Ne nous voilons pas la face. Ne nous payons pas de mots. Le discours d’Emmanuel Macron, son contenu, les circonstances, où il s’est tenu, sont une tentative de revenir sur un peu plus d’un siècle de « République laïque », si durement conquise contre les forces coalisées des conservateurs et de l’épiscopat français.
Pour ceux qui en doutent, qu’ils se reportent à la Commune de Paris, écrasée dans le sang, et à la tentative d’instaurer l’Ordre moral, à la demande de l’Église catholique, suscitant le coup d’État du président éphémère de la République, que fut le maréchal de Mac-Mahon.
Le Président Macron ferait bien de se souvenir de cet épisode politique, alors que les Français se déclarent laïques pour 90 % d’entre eux, et que, parmi eux, deux tiers sont athées, agnostique ou indifférents.
Imagine-t-on Vincent Auriol, l’athée, De Gaulle, le catholique pratiquant, François Mitterrand, l’agnostique, aller devant une telle assemblée et faire ainsi allégeance à un appareil religieux, celui justement qui a laissé les pires souvenirs à la France, depuis l’Inquisition jusqu’à son soutien inconditionnel au maréchal Pétain, et tout récemment son appui à l’homophobe et mal nommée Manif pour tous ?

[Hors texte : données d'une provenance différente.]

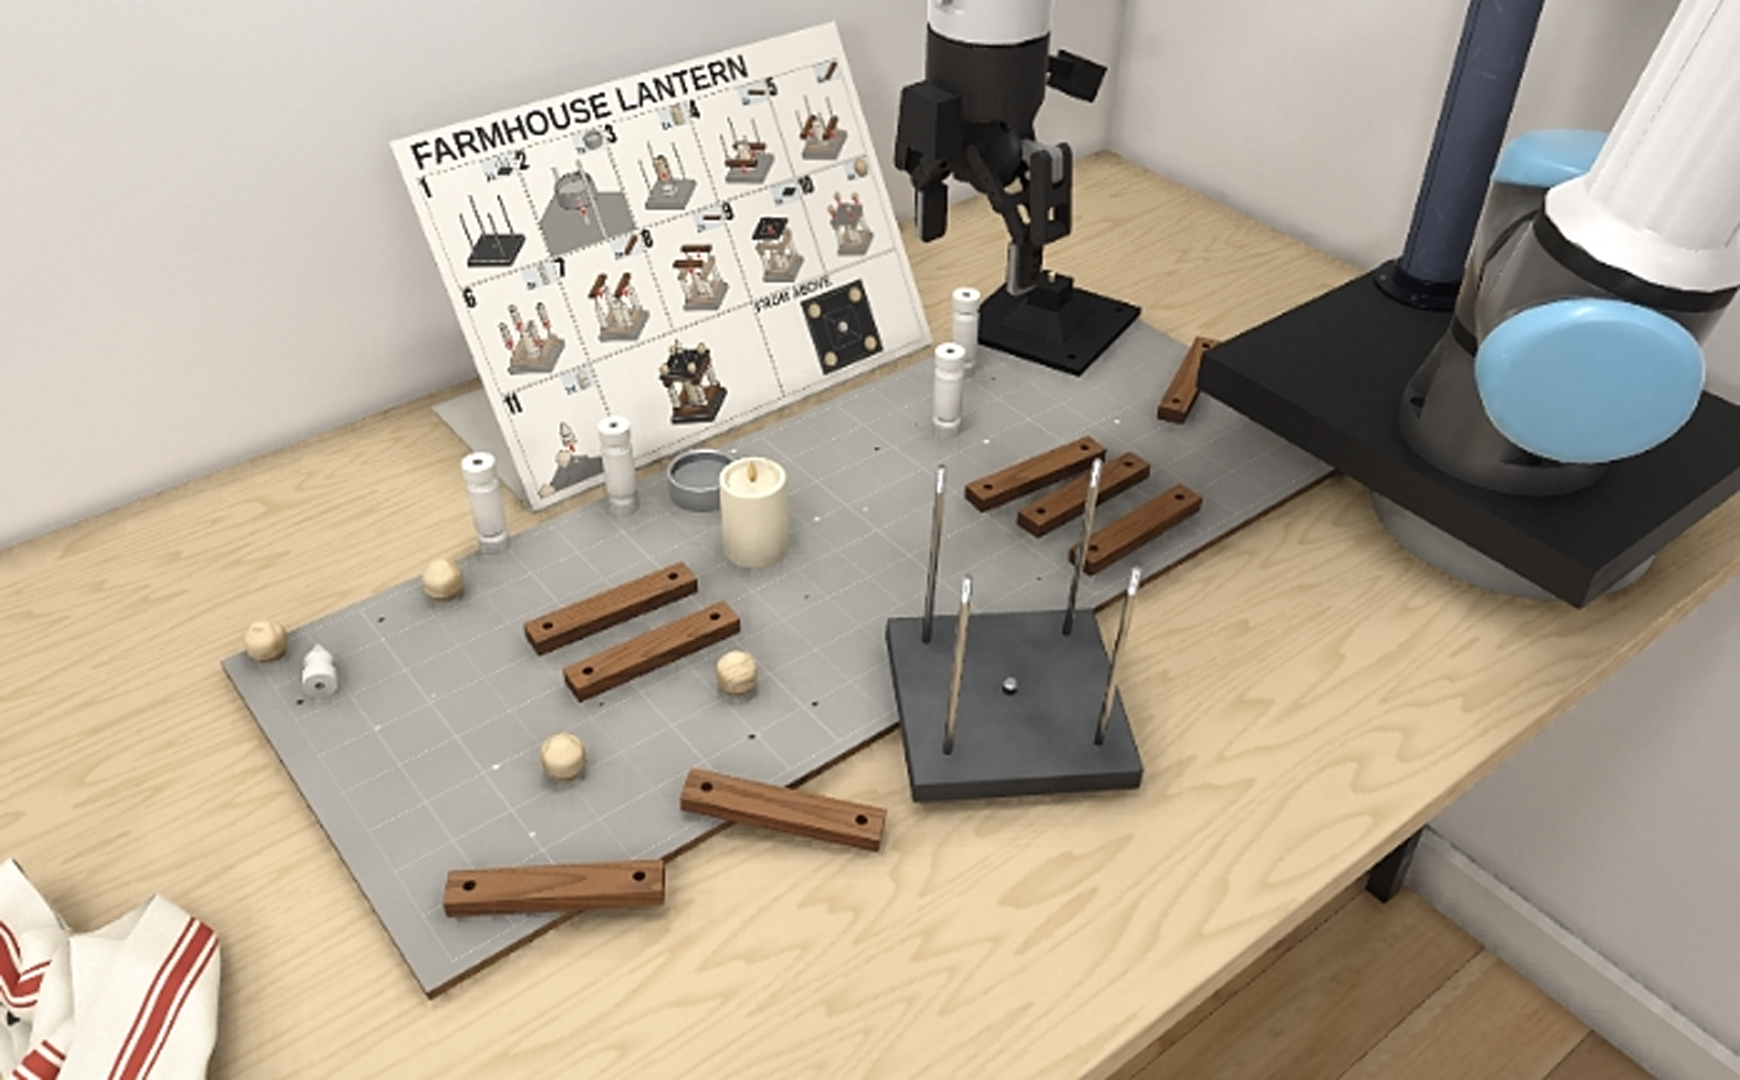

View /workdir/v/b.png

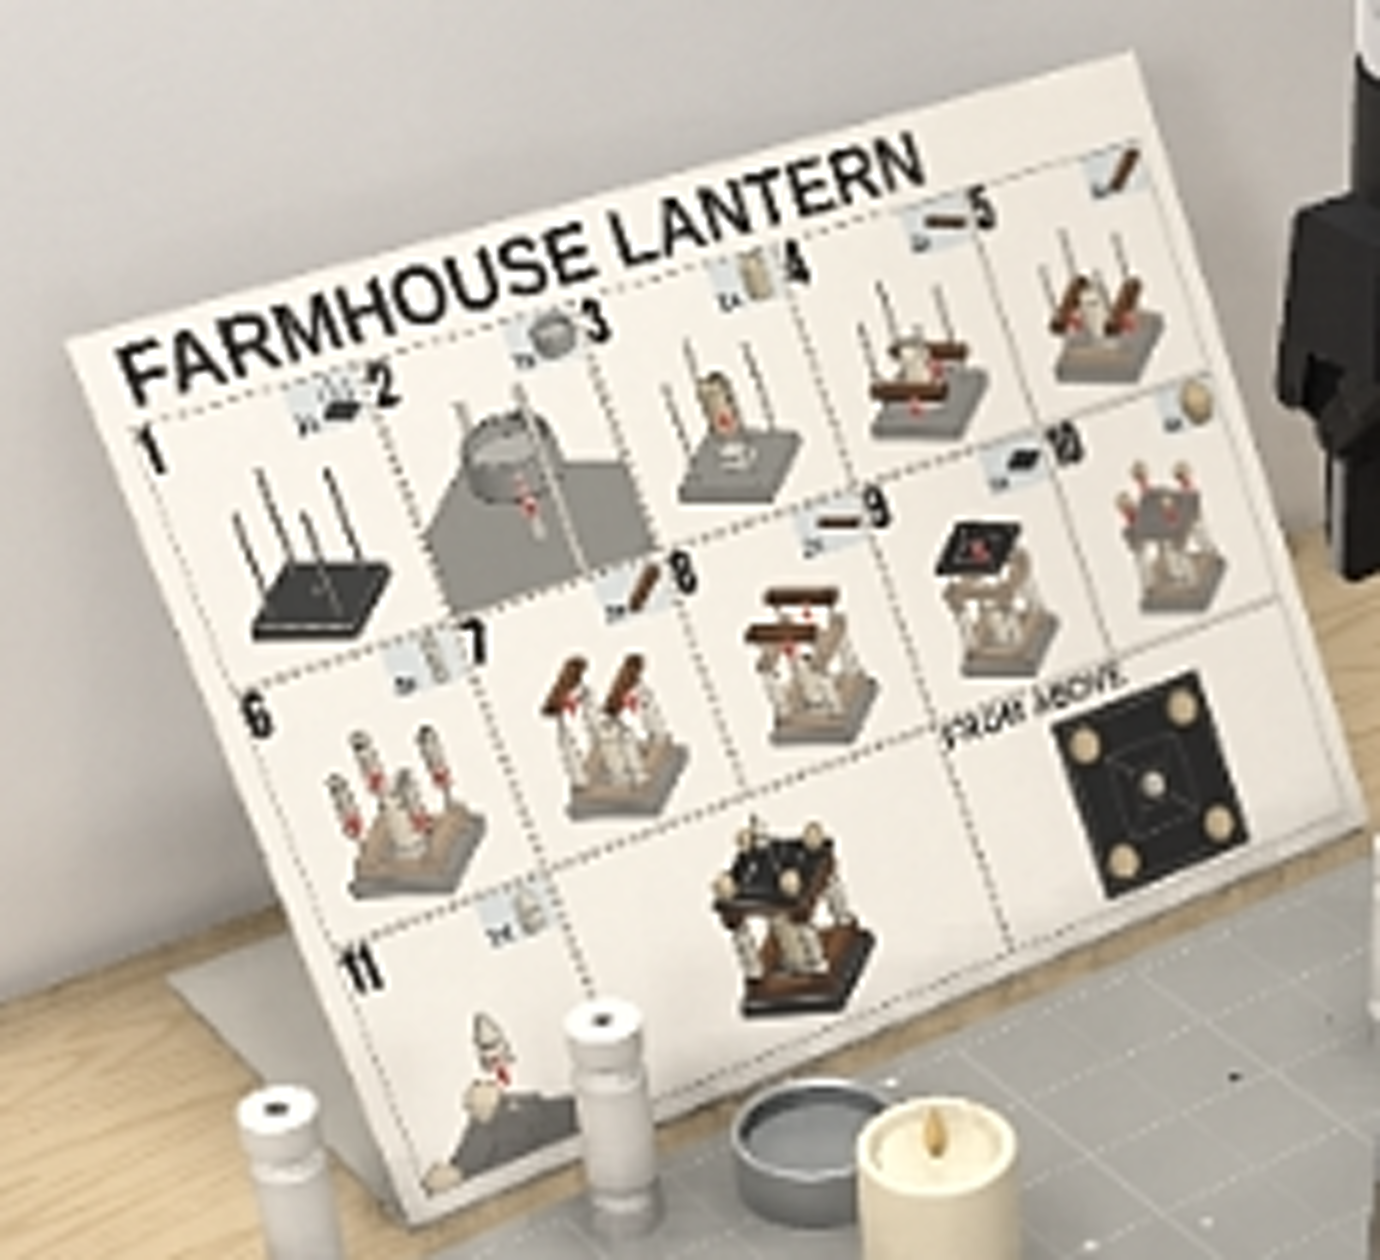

Plus que beaucoup d’autres, je n’ignore pas qu’il y a une minorité courageuse et active de catholiques pratiquants laïques. Parce qu’ils font partie de la version lumineuse de l’histoire de France, celle de Lamennais ou d’anonymes Résistantes et Résistants, j’ai tenu à leur donner la parole dans la collection Débats laïques, que j’ai fondée, grâce à L’Harmattan. Sous la signature de Monique Cabotte-Carillon, leur livre résume dans son titre l’accord majoritaire, sur lequel s’est fondée la République, depuis 1905 : Citoyens d’abord, croyants peut-être, laïques toujours.
Telle n’est pas, telle n’est plus, la ligne de conduite de celui que nous avons élu, et je reconnais y avoir contribué par ma modeste voix.
Prenons-en acte et organisons-nous pour défendre l’essentiel : la liberté absolue de conscience pour les croyants comme pour les non-croyants, et le refus viscéral qu’un appareil religieux vienne combattre ou freiner le progrès des libertés individuelles, celles, notamment, si difficilement arrachées par les femmes et par les minorités homosexuelles. Car tel est l’enjeu immédiat, sans oublier, bien sûr, ce combat séculaire en faveur de l’école publique laïque, dont il est clair que le Président de la République ne le partage pas.